Quinoa is protein-rich, low-fat, gluten-free and makes a nutritious change from rice or pasta
- Cooking Time Prep 15 mins
Cook 15 mins - Skill Level Easy
- Servings Serves 4
Kcalories
414
Protein
15g
Carbs
42g
Fat
22g
Saturates
3g
Fibre
9g
Sugar
14g
Salt
1.03g
- 200g quinoa
- 5 tbsp olive oil
- 2 garlic cloves, finely chopped
- 3 carrots, cut into thin sticks
- 300g leeks, sliced
- 300g broccoli, cut into small florets
- 100g sundried tomatoes, drained and chopped
- 200ml vegetable stock
- 2 tsp tomato purée
- juice 1 lemon
- Cook the quinoa according to pack instructions.

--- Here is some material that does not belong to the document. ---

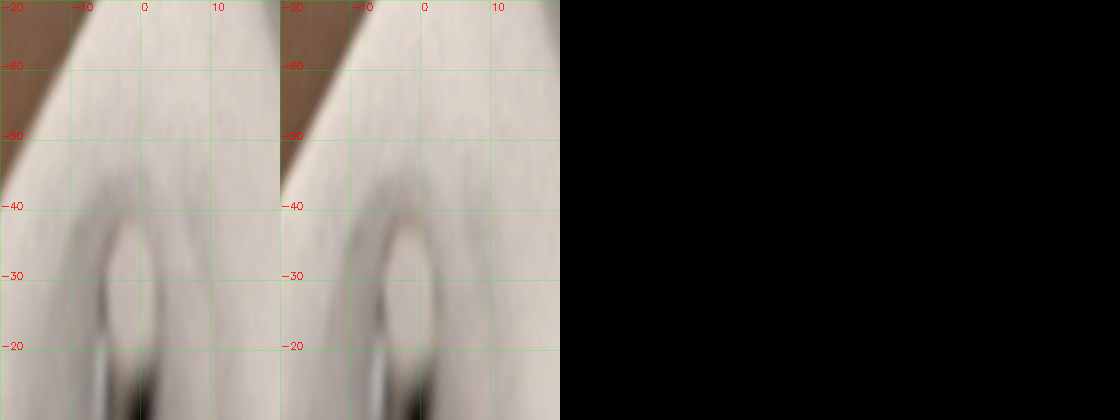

Meanwhile, heat 3 tbsp of the oil in a wok or large pan, then add the garlic and quickly fry for 1 min. Throw in the carrots, leeks and broccoli, then stir-fry for 2 mins until everything is glistening.
- Add the sundried tomatoes, mix together the stock and tomato purée, then add to the pan. Cover, then cook for 3 mins. Drain the quinoa, then toss in the remaining oil and the lemon juice. Divide between warm plates and spoon the vegetables on top.